Online versus Offline Adversaries in Property Testing
Esty Kelman, Ephraim Linder, Sofya Raskhodnikova
TL;DR
The paper investigates how adversarial input manipulation—offline erasures/corruptions versus online erasures/corruptions—affects property testing. It introduces a lifting technique that encodes properties with repetition to simulate online adversaries without increasing query complexity, enabling transfers of offline/standard-model separations to the online setting. The authors demonstrate a query-complexity incomparability and, importantly, an exponential randomness-complexity separation between online and offline models, quantified through the τ-Distinct-Elements property and a randomness-reduction framework.

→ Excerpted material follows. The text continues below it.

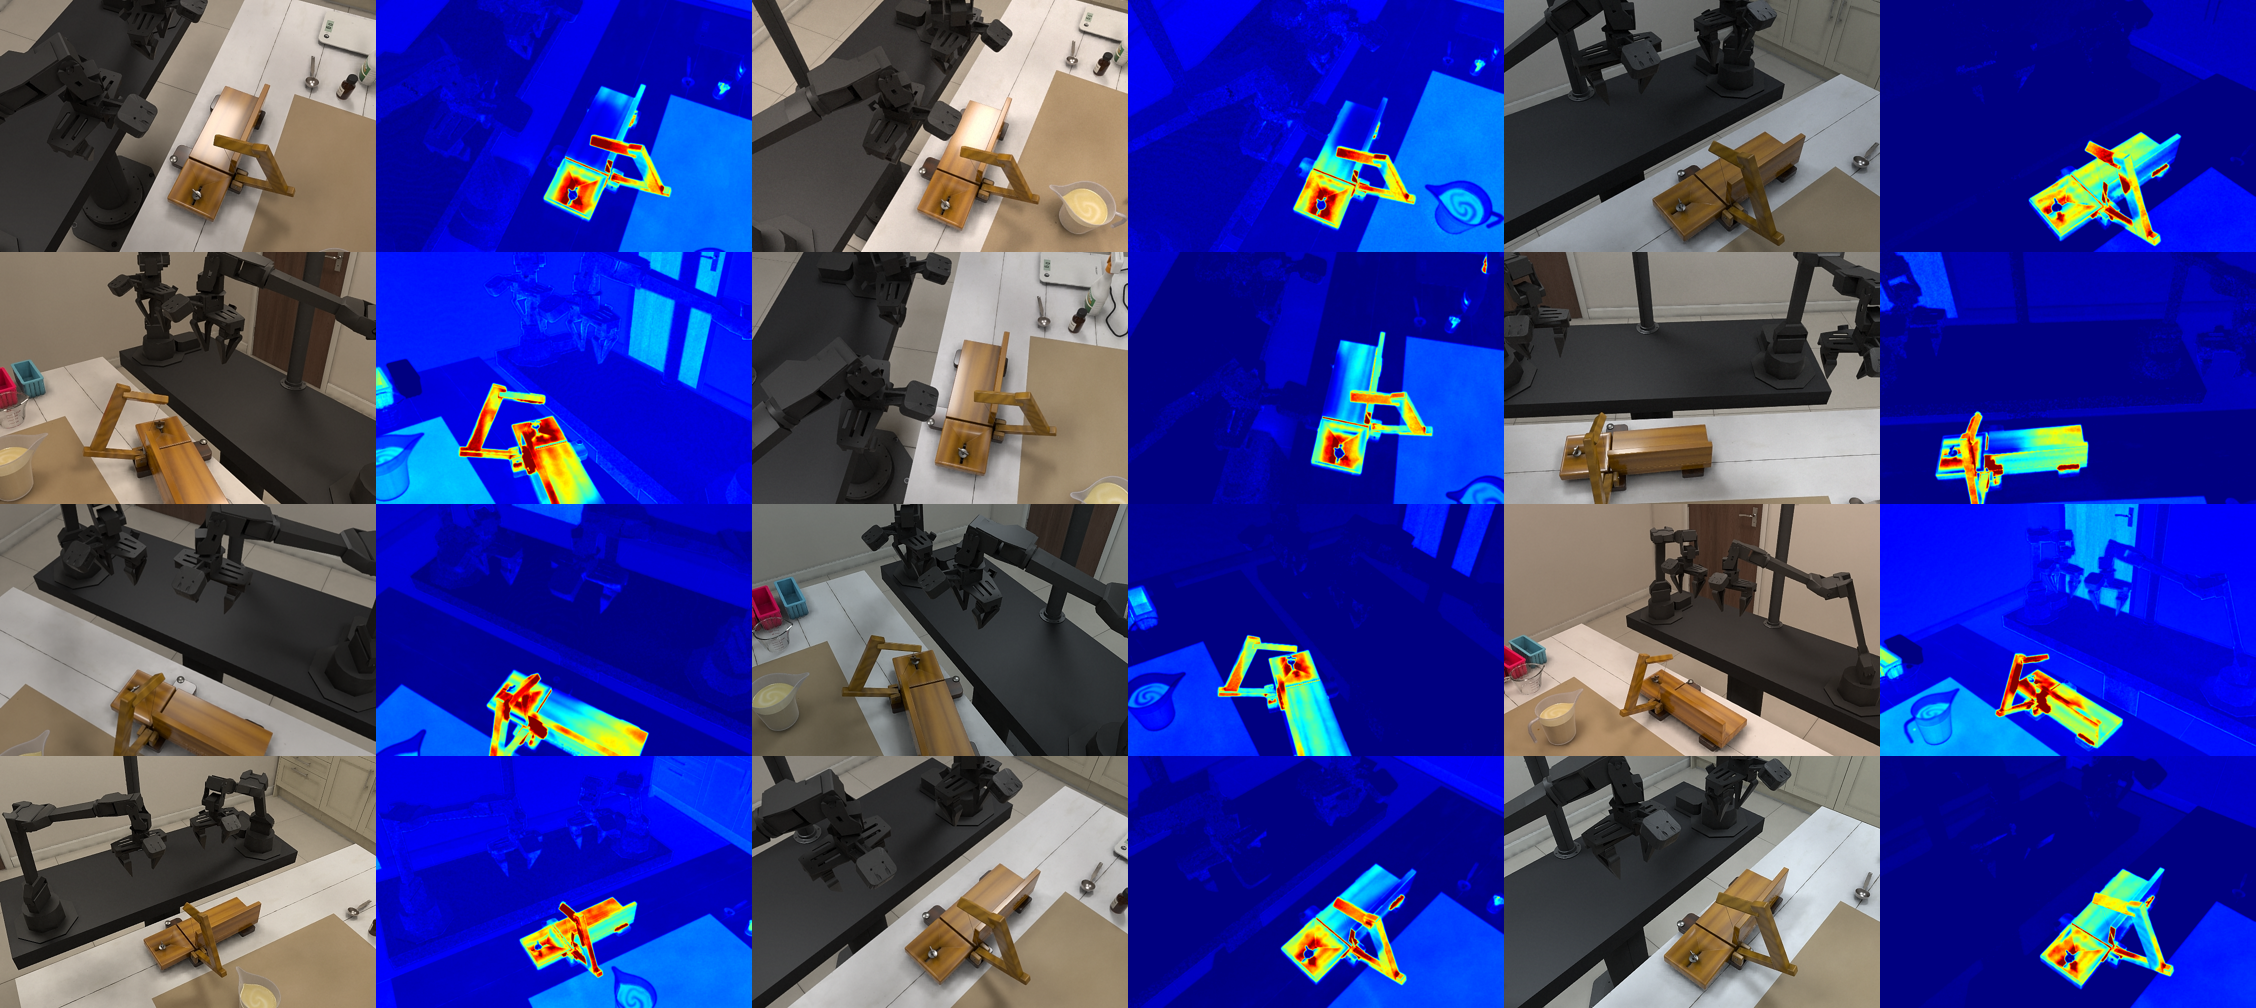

The results clarify the robustness limits of property testers under adversarial conditions and provide a toolkit (lifting lemma, repetition codes) for future derandomization and resilience analyses.
Abstract
We study property testing with incomplete or noisy inputs. The models we consider allow for adversarial manipulation of the input, but differ in whether the manipulation can be done only offline, i.e., before the execution of the algorithm, or online, i.e., as the algorithm runs. The manipulations by an adversary can come in the form of erasures or corruptions. We compare the query complexity and the randomness complexity of property testing in the offline and online models. Kalemaj, Raskhodnikova, and Varma (Theory Comput `23) provide properties that can be tested with a small number of queries with offline erasures, but cannot be tested at all with online erasures. We demonstrate that the two models are incomparable in terms of query complexity: we construct properties that can be tested with a constant number of queries in the online corruption model, but require querying a significant fraction of the input in the offline erasure model. We also construct properties that exhibit a strong separation between the randomness complexity of testing in the presence of offline and online adversaries: testing these properties in the online model requires exponentially more random bits than in the offline model, even when they are tested with nearly the same number of queries in both models. Our randomness separation relies on a novel reduction from randomness-efficient testers in the adversarial online model to query-efficient testers in the standard model.